66p Her Majesty is shown against coronation publications from 1953. The portrait of Her Majesty is from the cover of the Italian weekly magazine Epoca 31 May 1953. (Photo by Mondadori Portfolio via Getty Images).
76p The discovery of the annual depletion of ozone above the Antarctic was first announced in a paper by Joe Farman, Brian Gardiner and Jonathan Shanklin of the British Antarctic Survey which appeared in Nature in May 1985. Later, NASA scientists re-analysed their satellite data and found that the whole of the Antarctic was affected. The portrait of Her Majesty was taken in March 1985 when she visited St Julian's School in Carcavelos Portugal. (Photo by Tim Graham/Getty Images).

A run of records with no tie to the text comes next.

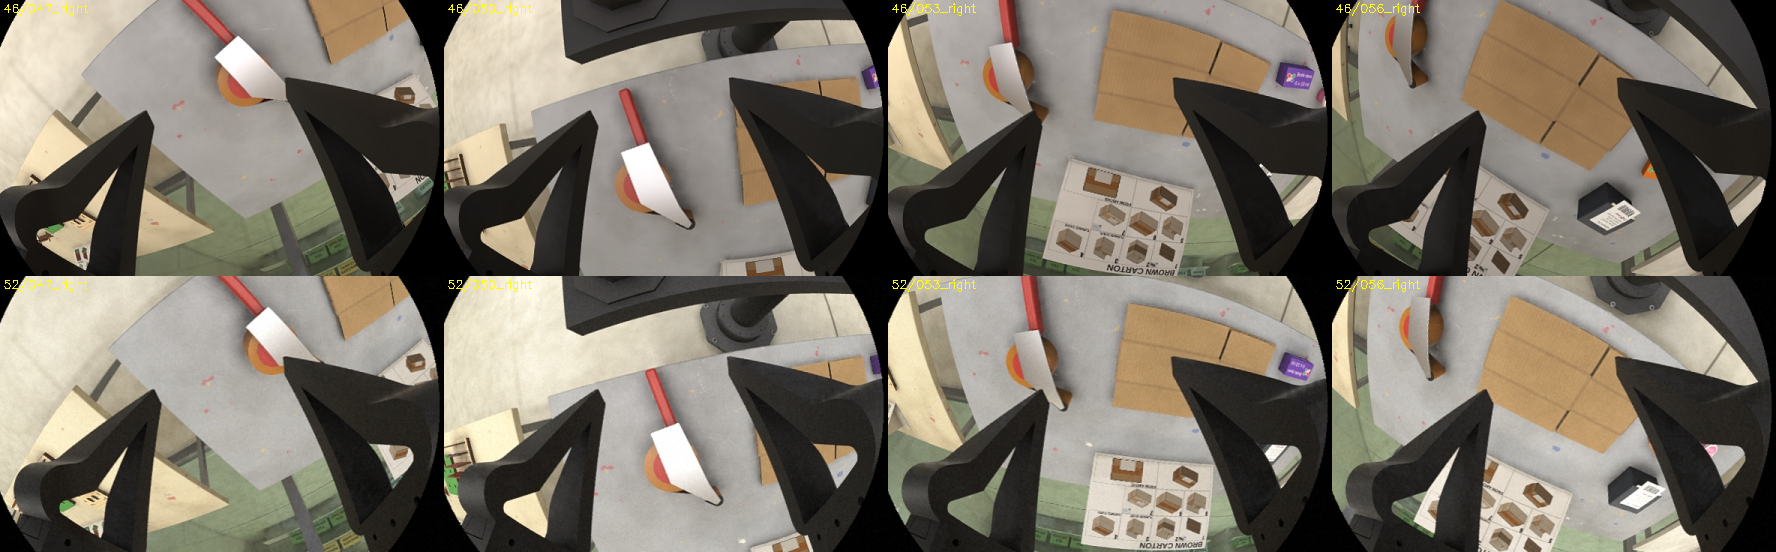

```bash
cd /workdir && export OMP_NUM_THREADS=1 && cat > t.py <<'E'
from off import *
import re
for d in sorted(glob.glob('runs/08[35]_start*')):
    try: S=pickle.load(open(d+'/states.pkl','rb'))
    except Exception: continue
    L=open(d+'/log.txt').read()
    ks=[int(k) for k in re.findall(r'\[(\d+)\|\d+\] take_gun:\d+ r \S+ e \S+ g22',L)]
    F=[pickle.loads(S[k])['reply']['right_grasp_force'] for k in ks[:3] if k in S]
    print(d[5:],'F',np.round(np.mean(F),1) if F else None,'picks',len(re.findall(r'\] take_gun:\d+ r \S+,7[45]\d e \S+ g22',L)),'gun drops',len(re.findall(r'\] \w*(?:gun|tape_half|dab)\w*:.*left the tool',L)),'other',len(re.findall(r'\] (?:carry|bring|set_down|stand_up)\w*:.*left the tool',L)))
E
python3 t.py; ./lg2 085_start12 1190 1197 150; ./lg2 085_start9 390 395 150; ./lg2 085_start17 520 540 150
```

£1.01 RRS James Clark Ross (named after Admiral Sir James Clark Ross, R.N.) is operated by the British Antarctic Survey. It was built by Swan Hunter Shipbuilders, Wallsend, UK and launched by H.M. The Queen on 1 December 1990. The vessel can steam at a steady two knots through level sea ice one metre thick. To assist passage through heavy pack ice a compressed air system rolls the ship from side to side freeing the passage. The portrait of Her Majesty was taken in July of that year when she visited Portsmouth and the QE2 ship named after her. (Photo by Tim Graham/Getty Images).
£1.22 Queen Elizabeth Land is a portion of mainland Antarctica named for the monarch in 2012 and forming part of the British Antarctic Territory, which is the largest of the 14 British Overseas Territories. The then Secretary of State for Foreign and Commonwealth Affairs, William Hague, said that the naming was "a fitting tribute at the end of Her Majesty's Diamond Jubilee year". The portrait of Her Majesty was taken as she embarked on the first part of the Diamond Jubilee River Pageant in London on June 3, 2012. (Photo by Eddie Mulholland/AFP/GettyImages).
Designer Andrew Robinson
Printer BDT International
Perforation 14 per 2 cms
Stamp size 28.45 x 42.58mm
Sheet Layout 10
Release date 9 September 2015 (first day covers will be serviced by the British Antarctic Territory Postal Clerk in November)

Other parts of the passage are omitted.